According to the ink jet print head of the present invention, the nozzle opening, the pressure generating chamber communicating with the nozzle opening, the ink supply path communicating with the pressure generating chamber, and one wall surface of the pressure generating chamber are formed. In the ink jet print head comprising a vibrating plate to be configured and a pressure generating element formed at a position of the vibrating plate facing the pressure generating chamber, the pressure generating chamber and the ink supply path forming an ink flow path A flow path substrate formed of a silicon single crystal substrate integrally formed with the nozzle opening, and a diaphragm in which a silicon compound is formed on a surface of a metal material having substantially the same thermal expansion coefficient as the silicon single crystal substrate. Since the flow path substrate and the silicon compound forming surface of the vibration plate are joined without using an adhesive layer, a vibration plate simply formed from a silicon single crystal substrate is used. Compared to the case, the use of a metal material prevents problems such as breaking of the diaphragm, and the metal material of the diaphragm is substantially equivalent to the silicon single crystal substrate forming the flow path substrate. Since it has a thermal expansion coefficient, it is possible to prevent poor joining that occurs when a heating step is used when joining the flow path substrate and the diaphragm.

[Brief description of the drawings]

FIG. 1 is an exploded perspective view showing a configuration of an ink jet print head of the present invention.

FIG. 2 is a perspective view illustrating an appearance of a flow path substrate.
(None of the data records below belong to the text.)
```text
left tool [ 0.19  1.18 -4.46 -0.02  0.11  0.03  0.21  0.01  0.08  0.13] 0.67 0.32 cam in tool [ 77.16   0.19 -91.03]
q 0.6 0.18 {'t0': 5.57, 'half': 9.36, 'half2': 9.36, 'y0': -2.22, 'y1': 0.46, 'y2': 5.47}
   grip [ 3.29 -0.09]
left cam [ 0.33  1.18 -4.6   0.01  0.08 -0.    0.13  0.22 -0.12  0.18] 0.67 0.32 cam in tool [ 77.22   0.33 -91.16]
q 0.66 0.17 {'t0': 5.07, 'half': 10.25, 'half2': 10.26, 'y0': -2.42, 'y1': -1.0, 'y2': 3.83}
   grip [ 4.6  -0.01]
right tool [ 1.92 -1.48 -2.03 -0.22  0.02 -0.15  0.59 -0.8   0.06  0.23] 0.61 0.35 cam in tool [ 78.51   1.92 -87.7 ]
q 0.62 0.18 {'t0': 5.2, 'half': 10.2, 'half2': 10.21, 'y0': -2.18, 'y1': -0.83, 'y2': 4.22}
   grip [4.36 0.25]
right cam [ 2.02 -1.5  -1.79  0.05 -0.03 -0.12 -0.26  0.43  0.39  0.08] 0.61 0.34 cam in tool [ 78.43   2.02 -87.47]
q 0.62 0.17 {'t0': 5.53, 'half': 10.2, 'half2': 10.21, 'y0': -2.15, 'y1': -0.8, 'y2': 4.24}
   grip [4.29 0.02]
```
FIGS. 3A to 3D are diagrams illustrating a process of forming an ink flow path of a flow path substrate.

FIG. 4 is a partial cross-sectional view of the inkjet print head.

[Explanation of symbols]

 DESCRIPTION OF SYMBOLS 1 Flow path board 2 Vibration plate 3 Piezoelectric element 4 Lead electrode 5 Ink supply pipe 6 Nozzle opening 7 Pressure generating chamber 8 Ink supply port 9 Reservoir

Claims (1)

(57) [Claims] 1. A nozzle opening, a pressure generating chamber communicating with the nozzle opening, an ink supply path communicating with the pressure generating chamber, a diaphragm constituting one wall surface of the pressure generating chamber, An ink jet print head comprising a pressure generating element formed at a position facing the pressure generating chamber, wherein the pressure generating chamber forming an ink flow path, the ink supply path, and the nozzle opening are integrally formed with silicon. A flow path substrate composed of a single crystal substrate; and a diaphragm in which a silicon compound is formed on a surface of a metal material having substantially the same thermal expansion coefficient as the silicon single crystal substrate. An ink jet print head, wherein the surface of the substrate is bonded to the surface on which the silicon compound is formed without interposing an adhesive layer.